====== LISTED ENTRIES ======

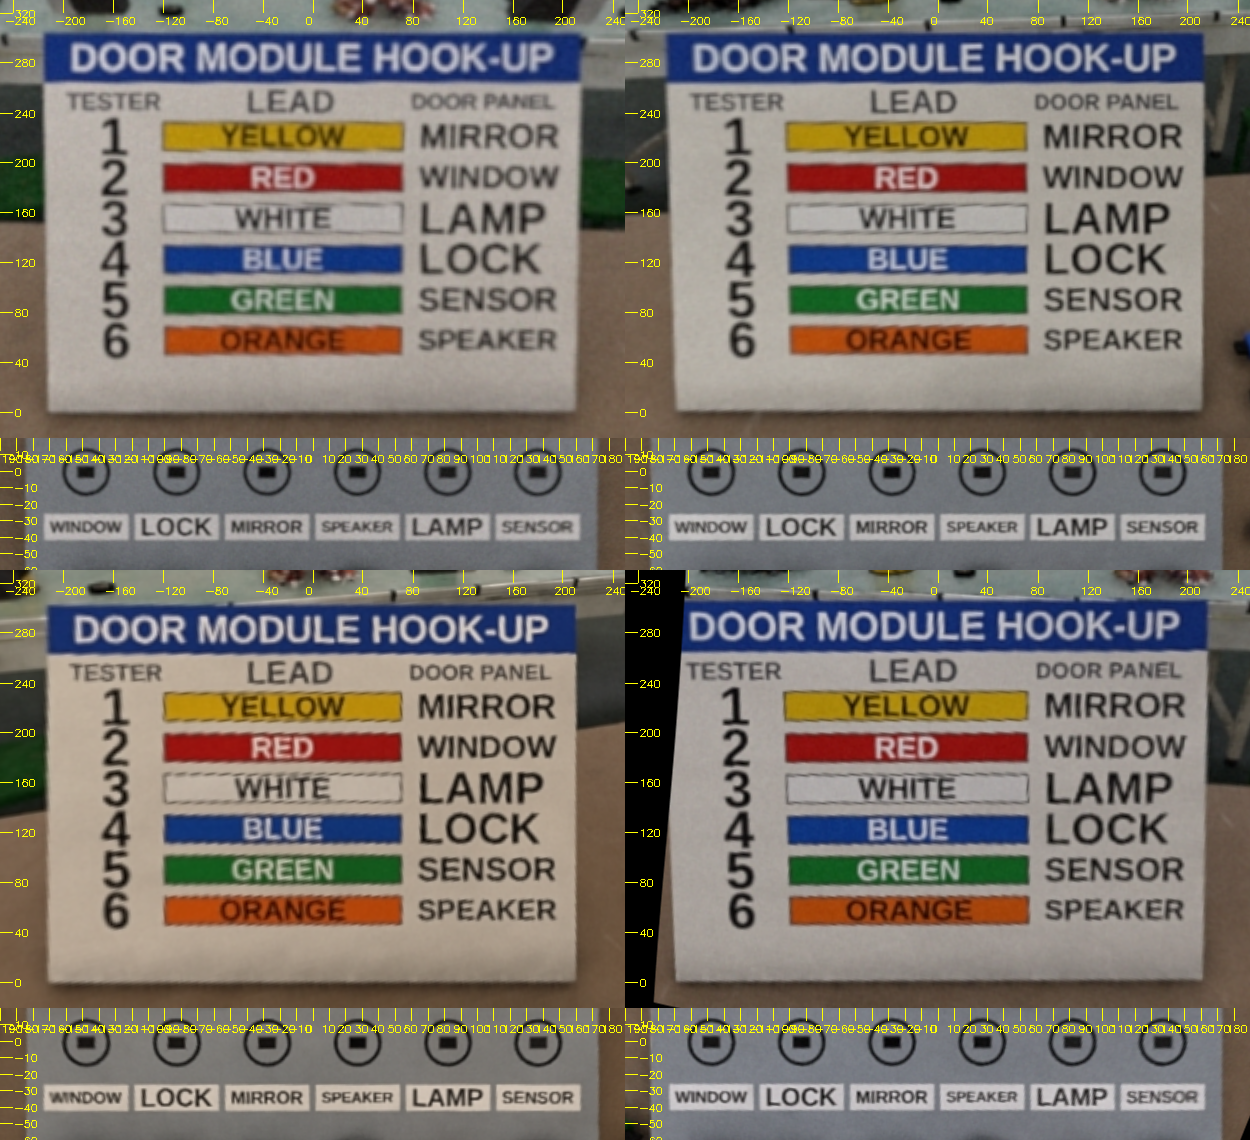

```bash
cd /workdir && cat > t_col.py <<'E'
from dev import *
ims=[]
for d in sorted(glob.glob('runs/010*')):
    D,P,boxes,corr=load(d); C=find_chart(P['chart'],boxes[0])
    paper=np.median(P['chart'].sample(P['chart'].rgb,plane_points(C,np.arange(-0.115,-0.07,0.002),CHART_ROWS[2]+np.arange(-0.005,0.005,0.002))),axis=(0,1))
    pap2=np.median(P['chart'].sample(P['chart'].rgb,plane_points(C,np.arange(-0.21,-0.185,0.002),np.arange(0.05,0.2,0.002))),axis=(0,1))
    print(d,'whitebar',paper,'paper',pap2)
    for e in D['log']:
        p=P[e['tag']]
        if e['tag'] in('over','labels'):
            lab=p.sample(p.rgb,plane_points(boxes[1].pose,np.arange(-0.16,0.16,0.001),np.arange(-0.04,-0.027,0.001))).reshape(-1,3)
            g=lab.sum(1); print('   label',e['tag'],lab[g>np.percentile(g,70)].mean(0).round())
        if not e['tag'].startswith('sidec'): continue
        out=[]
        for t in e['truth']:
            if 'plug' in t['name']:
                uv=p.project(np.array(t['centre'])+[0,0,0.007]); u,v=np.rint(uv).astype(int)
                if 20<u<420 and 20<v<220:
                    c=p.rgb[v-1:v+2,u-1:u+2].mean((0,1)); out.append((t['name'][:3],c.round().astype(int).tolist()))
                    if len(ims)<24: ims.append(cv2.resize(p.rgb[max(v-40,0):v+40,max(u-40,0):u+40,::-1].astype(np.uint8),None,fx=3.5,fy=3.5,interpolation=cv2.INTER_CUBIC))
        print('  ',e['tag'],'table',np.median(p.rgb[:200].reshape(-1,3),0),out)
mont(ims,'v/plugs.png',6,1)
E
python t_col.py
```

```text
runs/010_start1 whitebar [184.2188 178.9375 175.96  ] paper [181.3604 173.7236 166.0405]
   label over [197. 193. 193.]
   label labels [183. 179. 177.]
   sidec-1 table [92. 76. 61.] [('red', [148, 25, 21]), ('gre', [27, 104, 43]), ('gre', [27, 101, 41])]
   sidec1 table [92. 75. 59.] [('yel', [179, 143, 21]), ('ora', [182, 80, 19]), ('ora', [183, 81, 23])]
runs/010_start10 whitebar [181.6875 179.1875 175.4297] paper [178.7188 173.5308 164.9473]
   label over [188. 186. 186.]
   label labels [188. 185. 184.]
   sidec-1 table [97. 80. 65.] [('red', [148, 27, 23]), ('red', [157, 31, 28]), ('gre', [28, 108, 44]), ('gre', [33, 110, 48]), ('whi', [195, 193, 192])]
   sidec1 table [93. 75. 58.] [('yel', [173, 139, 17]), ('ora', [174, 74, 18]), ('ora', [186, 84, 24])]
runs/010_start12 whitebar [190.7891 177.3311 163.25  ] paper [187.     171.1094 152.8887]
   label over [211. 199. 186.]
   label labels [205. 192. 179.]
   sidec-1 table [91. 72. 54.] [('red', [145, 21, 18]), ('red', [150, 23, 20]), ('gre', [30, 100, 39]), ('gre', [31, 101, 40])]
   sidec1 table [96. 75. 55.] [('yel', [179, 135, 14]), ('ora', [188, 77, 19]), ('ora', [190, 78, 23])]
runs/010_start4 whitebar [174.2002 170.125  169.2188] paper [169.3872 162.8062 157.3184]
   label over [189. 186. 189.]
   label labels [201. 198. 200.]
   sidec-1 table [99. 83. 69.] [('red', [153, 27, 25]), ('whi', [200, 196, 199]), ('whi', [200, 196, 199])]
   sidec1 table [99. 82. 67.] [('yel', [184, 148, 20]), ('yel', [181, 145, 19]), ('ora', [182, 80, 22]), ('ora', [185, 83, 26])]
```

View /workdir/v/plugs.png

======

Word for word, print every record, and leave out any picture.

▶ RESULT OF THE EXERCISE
```bash
cd /workdir && cat > t_col.py <<'E'
from dev import *
ims=[]
for d in sorted(glob.glob('runs/010*')):
    D,P,boxes,corr=load(d); C=find_chart(P['chart'],boxes[0])
    paper=np.median(P['chart'].sample(P['chart'].rgb,plane_points(C,np.arange(-0.115,-0.07,0.002),CHART_ROWS[2]+np.arange(-0.005,0.005,0.002))),axis=(0,1))
    pap2=np.median(P['chart'].sample(P['chart'].rgb,plane_points(C,np.arange(-0.21,-0.185,0.002),np.arange(0.05,0.2,0.002))),axis=(0,1))
    print(d,'whitebar',paper,'paper',pap2)
    for e in D['log']:
        p=P[e['tag']]
        if e['tag'] in('over','labels'):
            lab=p.sample(p.rgb,plane_points(boxes[1].pose,np.arange(-0.16,0.16,0.001),np.arange(-0.04,-0.027,0.001))).reshape(-1,3)
            g=lab.sum(1); print('   label',e['tag'],lab[g>np.percentile(g,70)].mean(0).round())
        if not e['tag'].startswith('sidec'): continue
        out=[]
        for t in e['truth']:
            if 'plug' in t['name']:
                uv=p.project(np.array(t['centre'])+[0,0,0.007]); u,v=np.rint(uv).astype(int)
                if 20<u<420 and 20<v<220:
                    c=p.rgb[v-1:v+2,u-1:u+2].mean((0,1)); out.append((t['name'][:3],c.round().astype(int).tolist()))
                    if len(ims)<24: ims.append(cv2.resize(p.rgb[max(v-40,0):v+40,max(u-40,0):u+40,::-1].astype(np.uint8),None,fx=3.5,fy=3.5,interpolation=cv2.INTER_CUBIC))
        print('  ',e['tag'],'table',np.median(p.rgb[:200].reshape(-1,3),0),out)
mont(ims,'v/plugs.png',6,1)
E
python t_col.py
```

```text
runs/010_start1 whitebar [184.2188 178.9375 175.96  ] paper [181.3604 173.7236 166.0405]
   label over [197. 193. 193.]
   label labels [183. 179. 177.]
   sidec-1 table [92. 76. 61.] [('red', [148, 25, 21]), ('gre', [27, 104, 43]), ('gre', [27, 101, 41])]
   sidec1 table [92. 75. 59.] [('yel', [179, 143, 21]), ('ora', [182, 80, 19]), ('ora', [183, 81, 23])]
runs/010_start10 whitebar [181.6875 179.1875 175.4297] paper [178.7188 173.5308 164.9473]
   label over [188. 186. 186.]
   label labels [188. 185. 184.]
   sidec-1 table [97. 80. 65.] [('red', [148, 27, 23]), ('red', [157, 31, 28]), ('gre', [28, 108, 44]), ('gre', [33, 110, 48]), ('whi', [195, 193, 192])]
   sidec1 table [93. 75. 58.] [('yel', [173, 139, 17]), ('ora', [174, 74, 18]), ('ora', [186, 84, 24])]
runs/010_start12 whitebar [190.7891 177.3311 163.25  ] paper [187.     171.1094 152.8887]
   label over [211. 199. 186.]
   label labels [205. 192. 179.]
   sidec-1 table [91. 72. 54.] [('red', [145, 21, 18]), ('red', [150, 23, 20]), ('gre', [30, 100, 39]), ('gre', [31, 101, 40])]
   sidec1 table [96. 75. 55.] [('yel', [179, 135, 14]), ('ora', [188, 77, 19]), ('ora', [190, 78, 23])]
runs/010_start4 whitebar [174.2002 170.125  169.2188] paper [169.3872 162.8062 157.3184]
   label over [189. 186. 189.]
   label labels [201. 198. 200.]
   sidec-1 table [99. 83. 69.] [('red', [153, 27, 25]), ('whi', [200, 196, 199]), ('whi', [200, 196, 199])]
   sidec1 table [99. 82. 67.] [('yel', [184, 148, 20]), ('yel', [181, 145, 19]), ('ora', [182, 80, 22]), ('ora', [185, 83, 26])]
```

View /workdir/v/plugs.png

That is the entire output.